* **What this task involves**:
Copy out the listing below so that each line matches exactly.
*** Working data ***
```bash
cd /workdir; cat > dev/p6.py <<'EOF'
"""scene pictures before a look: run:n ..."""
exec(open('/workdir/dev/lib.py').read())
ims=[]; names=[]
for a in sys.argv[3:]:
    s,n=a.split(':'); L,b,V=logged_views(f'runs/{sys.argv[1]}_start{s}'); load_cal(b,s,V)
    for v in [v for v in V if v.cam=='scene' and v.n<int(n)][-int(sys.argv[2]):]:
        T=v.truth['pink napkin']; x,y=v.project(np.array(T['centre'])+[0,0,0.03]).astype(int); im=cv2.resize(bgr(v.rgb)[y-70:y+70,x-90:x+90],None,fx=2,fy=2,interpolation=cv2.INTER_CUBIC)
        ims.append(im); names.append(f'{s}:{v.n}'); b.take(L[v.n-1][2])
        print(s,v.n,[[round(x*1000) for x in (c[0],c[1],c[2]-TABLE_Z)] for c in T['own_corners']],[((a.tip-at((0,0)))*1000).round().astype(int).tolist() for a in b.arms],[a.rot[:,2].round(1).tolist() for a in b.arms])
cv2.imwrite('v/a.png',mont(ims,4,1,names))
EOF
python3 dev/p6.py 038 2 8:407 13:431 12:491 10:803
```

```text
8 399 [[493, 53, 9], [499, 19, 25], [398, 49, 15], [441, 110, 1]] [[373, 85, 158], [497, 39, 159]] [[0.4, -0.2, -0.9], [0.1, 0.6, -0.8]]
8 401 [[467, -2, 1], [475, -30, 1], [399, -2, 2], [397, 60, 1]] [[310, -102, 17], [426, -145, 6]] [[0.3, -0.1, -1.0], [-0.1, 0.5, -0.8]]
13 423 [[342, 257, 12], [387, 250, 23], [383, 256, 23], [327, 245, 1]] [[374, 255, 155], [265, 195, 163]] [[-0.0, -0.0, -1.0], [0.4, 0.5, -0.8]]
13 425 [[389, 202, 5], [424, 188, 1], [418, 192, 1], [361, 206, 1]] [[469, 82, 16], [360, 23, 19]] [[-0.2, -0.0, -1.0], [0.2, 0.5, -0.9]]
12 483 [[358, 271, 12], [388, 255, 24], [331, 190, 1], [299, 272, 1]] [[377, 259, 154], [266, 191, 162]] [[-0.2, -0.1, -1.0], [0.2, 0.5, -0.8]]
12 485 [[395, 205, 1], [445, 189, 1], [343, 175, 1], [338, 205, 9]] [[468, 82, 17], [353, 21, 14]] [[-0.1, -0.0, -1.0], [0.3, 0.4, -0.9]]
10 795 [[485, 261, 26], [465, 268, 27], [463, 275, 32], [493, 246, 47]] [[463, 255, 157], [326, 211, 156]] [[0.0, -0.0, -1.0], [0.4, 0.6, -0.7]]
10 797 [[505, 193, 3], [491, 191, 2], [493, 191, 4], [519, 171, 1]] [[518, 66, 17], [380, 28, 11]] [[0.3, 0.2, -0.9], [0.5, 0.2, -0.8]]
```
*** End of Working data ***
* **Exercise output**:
```bash
cd /workdir; cat > dev/p6.py <<'EOF'
"""scene pictures before a look: run:n ..."""
exec(open('/workdir/dev/lib.py').read())
ims=[]; names=[]
for a in sys.argv[3:]:
    s,n=a.split(':'); L,b,V=logged_views(f'runs/{sys.argv[1]}_start{s}'); load_cal(b,s,V)
    for v in [v for v in V if v.cam=='scene' and v.n<int(n)][-int(sys.argv[2]):]:
        T=v.truth['pink napkin']; x,y=v.project(np.array(T['centre'])+[0,0,0.03]).astype(int); im=cv2.resize(bgr(v.rgb)[y-70:y+70,x-90:x+90],None,fx=2,fy=2,interpolation=cv2.INTER_CUBIC)
        ims.append(im); names.append(f'{s}:{v.n}'); b.take(L[v.n-1][2])
        print(s,v.n,[[round(x*1000) for x in (c[0],c[1],c[2]-TABLE_Z)] for c in T['own_corners']],[((a.tip-at((0,0)))*1000).round().astype(int).tolist() for a in b.arms],[a.rot[:,2].round(1).tolist() for a in b.arms])
cv2.imwrite('v/a.png',mont(ims,4,1,names))
EOF
python3 dev/p6.py 038 2 8:407 13:431 12:491 10:803
```

```text
8 399 [[493, 53, 9], [499, 19, 25], [398, 49, 15], [441, 110, 1]] [[373, 85, 158], [497, 39, 159]] [[0.4, -0.2, -0.9], [0.1, 0.6, -0.8]]
8 401 [[467, -2, 1], [475, -30, 1], [399, -2, 2], [397, 60, 1]] [[310, -102, 17], [426, -145, 6]] [[0.3, -0.1, -1.0], [-0.1, 0.5, -0.8]]
13 423 [[342, 257, 12], [387, 250, 23], [383, 256, 23], [327, 245, 1]] [[374, 255, 155], [265, 195, 163]] [[-0.0, -0.0, -1.0], [0.4, 0.5, -0.8]]
13 425 [[389, 202, 5], [424, 188, 1], [418, 192, 1], [361, 206, 1]] [[469, 82, 16], [360, 23, 19]] [[-0.2, -0.0, -1.0], [0.2, 0.5, -0.9]]
12 483 [[358, 271, 12], [388, 255, 24], [331, 190, 1], [299, 272, 1]] [[377, 259, 154], [266, 191, 162]] [[-0.2, -0.1, -1.0], [0.2, 0.5, -0.8]]
12 485 [[395, 205, 1], [445, 189, 1], [343, 175, 1], [338, 205, 9]] [[468, 82, 17], [353, 21, 14]] [[-0.1, -0.0, -1.0], [0.3, 0.4, -0.9]]
10 795 [[485, 261, 26], [465, 268, 27], [463, 275, 32], [493, 246, 47]] [[463, 255, 157], [326, 211, 156]] [[0.0, -0.0, -1.0], [0.4, 0.6, -0.7]]
10 797 [[505, 193, 3], [491, 191, 2], [493, 191, 4], [519, 171, 1]] [[518, 66, 17], [380, 28, 11]] [[0.3, 0.2, -0.9], [0.5, 0.2, -0.8]]
```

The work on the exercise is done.